• Dr. Jill Bakke

What Dreams May Come


A dream journal has transforming qualities. If I was hesitant to begin journaling or wasn’t sure I would have time to journal, this would be the one I would begin with. Dream journals give us a touch of magic in our life and tell us where we are or what we can expect.

A group of people willing to share dreams provides a great benefit. Some societies make this part of their daily routine. A dream circle allows everyone to share and comment. If a comment on someone else’s dream is made, the person starts with the phrase “If it were my dream, I would . . .” But in our society, gatherings for dream assistance are relatively hard to find, and usually occur only in our therapist’s office. So, where do we start to unravel a dream?

With a dream, it helps to incorporate some artistic methods in its interpretation. Painting, word association, and writing poetry about the dream have proved to be effective techniques to help the dreamer understand the message.

So, consider this blog a primer on retaining and understanding your dream.

Begin by writing the dream down quickly before it dissolves back into wherever it came from.

  1. Use a loose-leaf notebook so you can add to the dream as it expands.

  2. Place your dream on a fresh page, and always date and title the dream.

  3. Give your dream a title. Use whatever initially comes to mind. As you work with the dream and it becomes more understandable, you can change the title. But I still retain the original and each subsequent change because it shows what I have discovered. I date my subsequent work and insights the same way I dated the original dream.

  4. Describe the dream in as much detail as you can recall.

As you work with your dream, pull in various types of visual and kinesthetic art to help you interpret. You do NOT have to be an expert or even competent in the media. You just have to use it.

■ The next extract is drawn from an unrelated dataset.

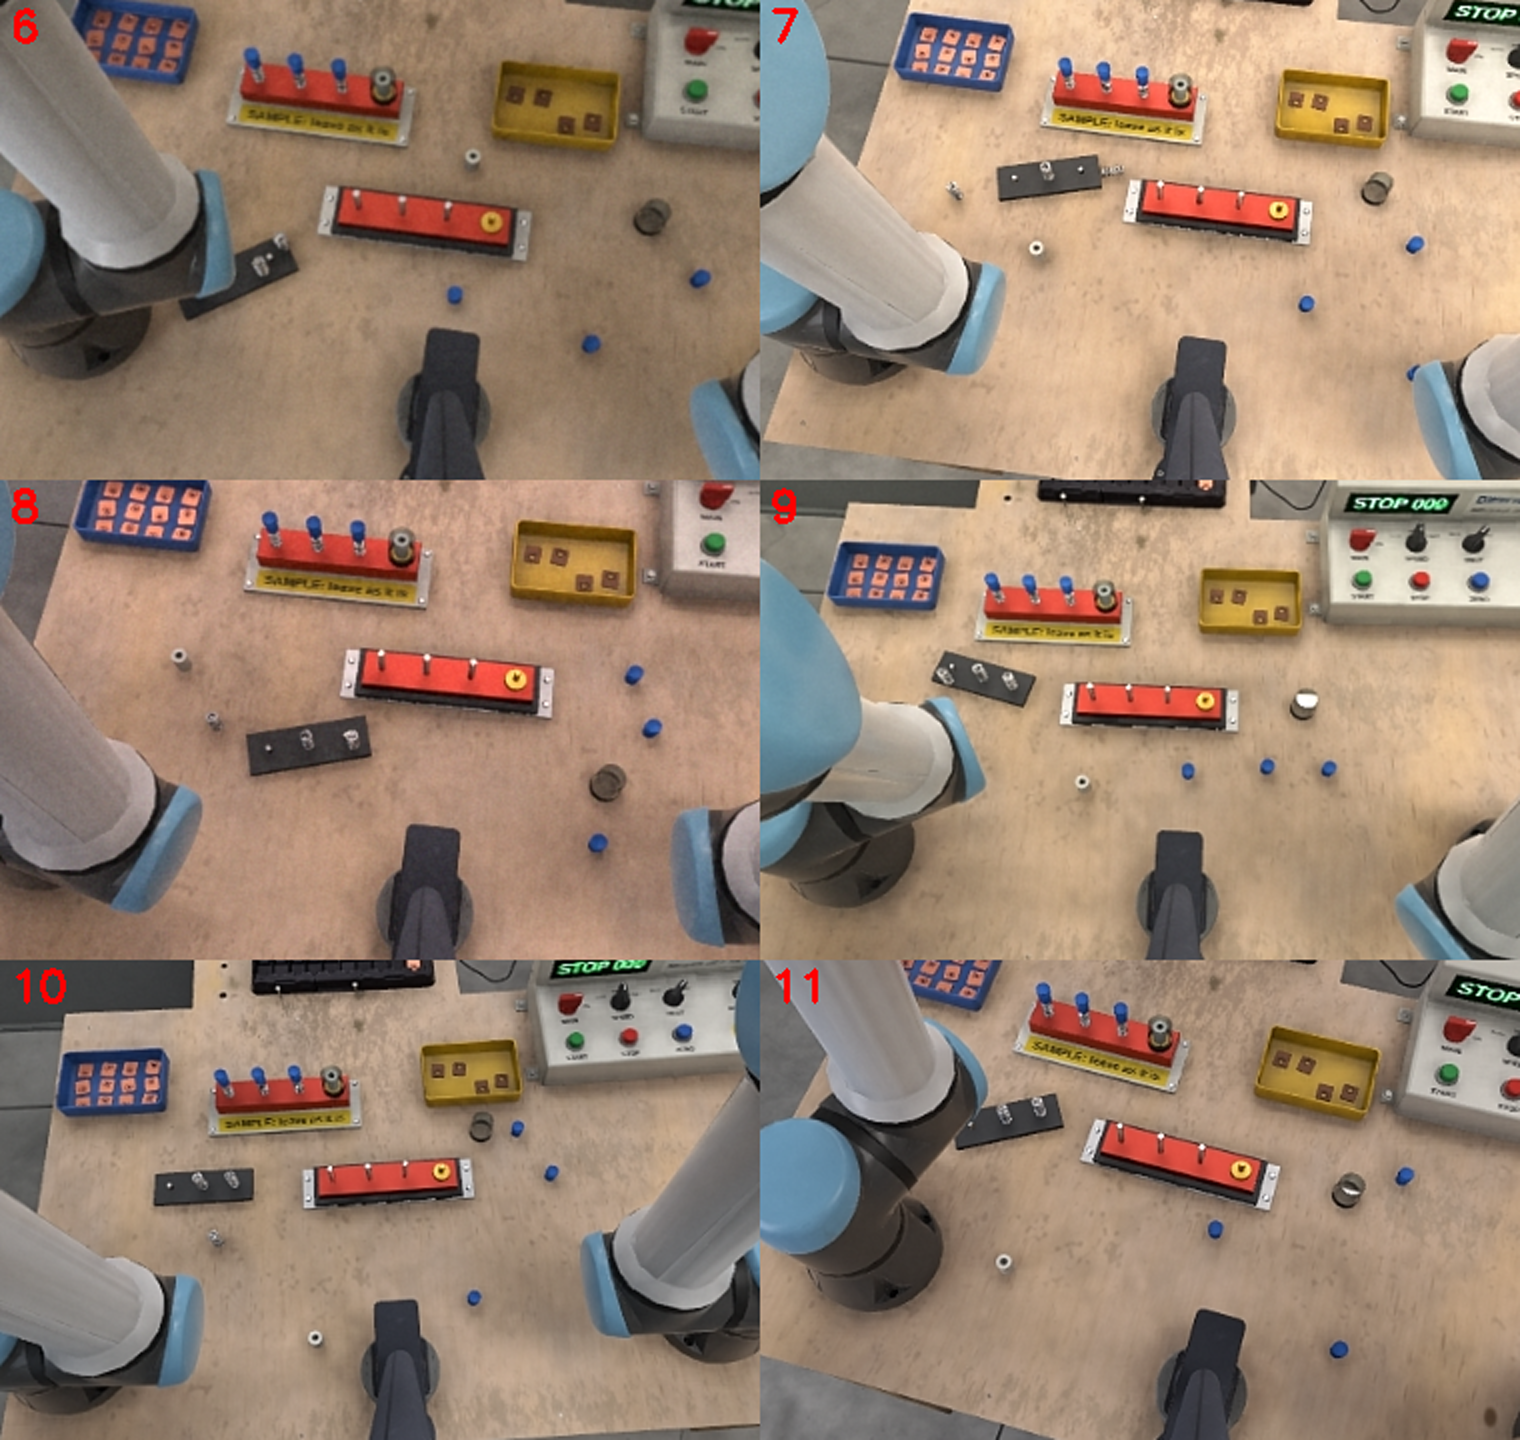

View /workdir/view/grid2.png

Here are a few things you could try.

Draw scenes from the dream – particularly the important aspects of your dream. Black and white (i.e. pen and ink or pencil) works fine, but using color adds another element. As you work with these “diagnostic” tools always go with your first impression both in the tools you are using and the information that comes to mind as you work with them.

When you are ready, move to putting color into the sketch of the dream. Paint or draw the dream choosing a type of coloring equipment you do not usually work in. Watercolors, pastels, acrylics, and oil paints each give you a different view of the dream. Mix them in the same drawing. What colors did you use for different aspects? For me, that is an easy analysis. Typically, white is purity, black is dark, and red is energy, anger, fire, or chaos. Your association may be totally different, and it is important you use YOUR association. For this reason, I don’t suggest you run to get a dream directory to interpret your dream. Always use the association things make for you!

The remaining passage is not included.